René, berger passionné de l’alpage de la Lettaz, dans le massif des Voirons (Haute-Savoie), s’est fait une belle frayeur dimanche 18 avril dernier : huit individus en quad et motos qui se trouvaient sur sa propriété, qui plus est sur un site Natura 2000 où les véhicules motorisés sont interdits, l’ont agressé après qu’il leur demandait de quitter les lieux.

« Je leur ai expliqué qu’ils n’avaient pas à être là, témoigne-t-il. Quand je leur ai dit que j’allais appeler la gendarmerie et l’ONF (1), ils ont posé les motos et ils me sont tombés dessus à 5, à coups de poing, de pieds et de pierres. » Fort heureusement, René va mieux malgré des douleurs qui persistent encore.

Plainte déposée à la gendarmerie

Après un tour aux urgences, René a déposé plainte le lendemain à la gendarmerie. « L’originalité de l’affaire est que ses agresseurs ont aussi porté plainte contre lui, explique Gabriel Doublet, maire de Saint-Cergues et président de la communauté d’agglomération Annemasse agglo. Ils ont de fait tous été identifiés et ont reconnu qu’ils avaient violé une propriété privée et les règles du massif en zone Natura 2000. »

Un soutien bienvenu

« Au niveau de l’agglomération, on a tout fait pour le soutenir, ajoute Gabriel Doublet. On a saisi le procureur et déposé plainte pour se constituer partie civile à ses côtés. On a également écrit au préfet de la Haute-Savoie pour demander que les règles soient mieux appliquées et qu’elles fassent l’objet de plus de prévention et de répression sur le massif. »

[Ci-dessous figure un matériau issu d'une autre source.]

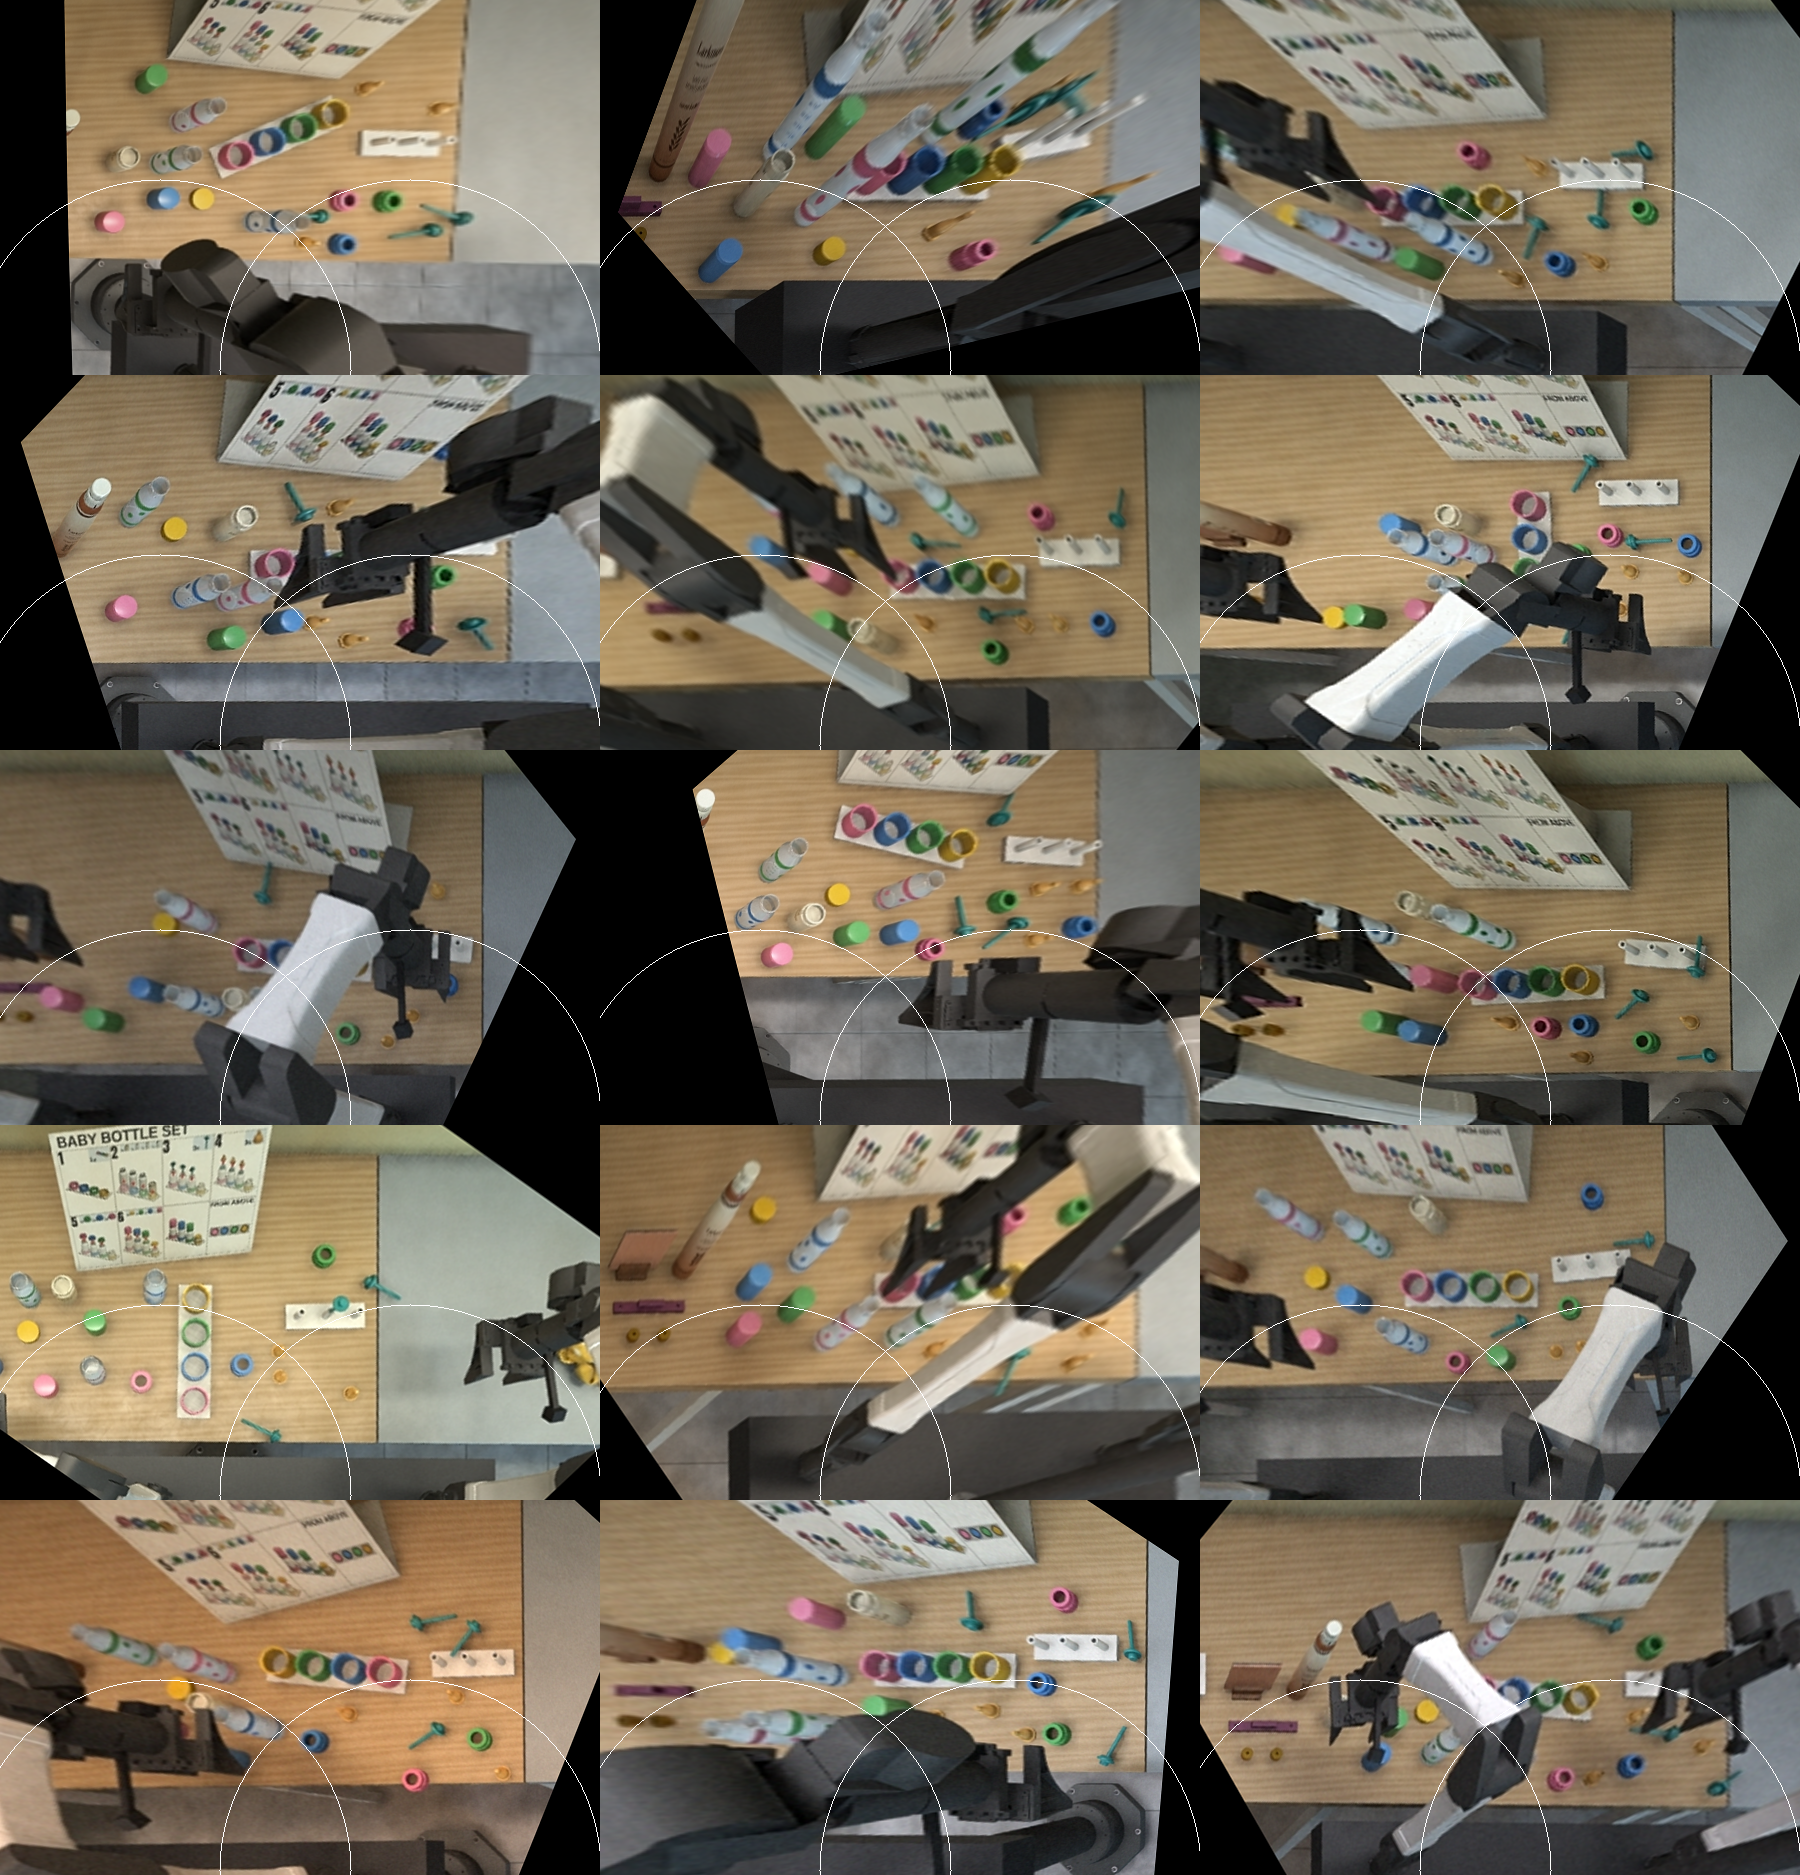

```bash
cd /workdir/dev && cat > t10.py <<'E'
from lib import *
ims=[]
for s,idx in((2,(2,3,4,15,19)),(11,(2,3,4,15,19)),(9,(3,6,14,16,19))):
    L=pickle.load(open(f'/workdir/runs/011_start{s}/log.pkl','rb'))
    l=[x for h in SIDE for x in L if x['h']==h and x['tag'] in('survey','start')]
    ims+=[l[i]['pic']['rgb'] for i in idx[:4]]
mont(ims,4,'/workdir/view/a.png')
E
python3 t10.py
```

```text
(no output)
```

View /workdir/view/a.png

René est très reconnaissant de ces actes et messages de soutien qui lui sont adressés : maires du massif, communauté d’agglomération, proches, et même inconnus des réseaux sociaux, qu’il tient à remercier chaleureusement.

Des incivilités croissantes

« Ça fait quand même une année et demie que les motos, les quads et les incivilités augmentent fortement ici, déplore René. Mais de telles violences, ça ne m’était jamais arrivé. Évidemment, il y a énormément de gens très sympas, qui s’intéressent à ce que je fais, qui discutent avec moi. Mais il y a toujours une minorité qui se croit tout permis. »

« Les conflits d’usage ne sont pas nouveaux, confirme le maire. C’est un massif assez sauvage, mais proche de la ville. Il est de plus en plus convoité, surtout depuis les confinements successifs qui ont poussé les citadins à se promener autour de chez eux. »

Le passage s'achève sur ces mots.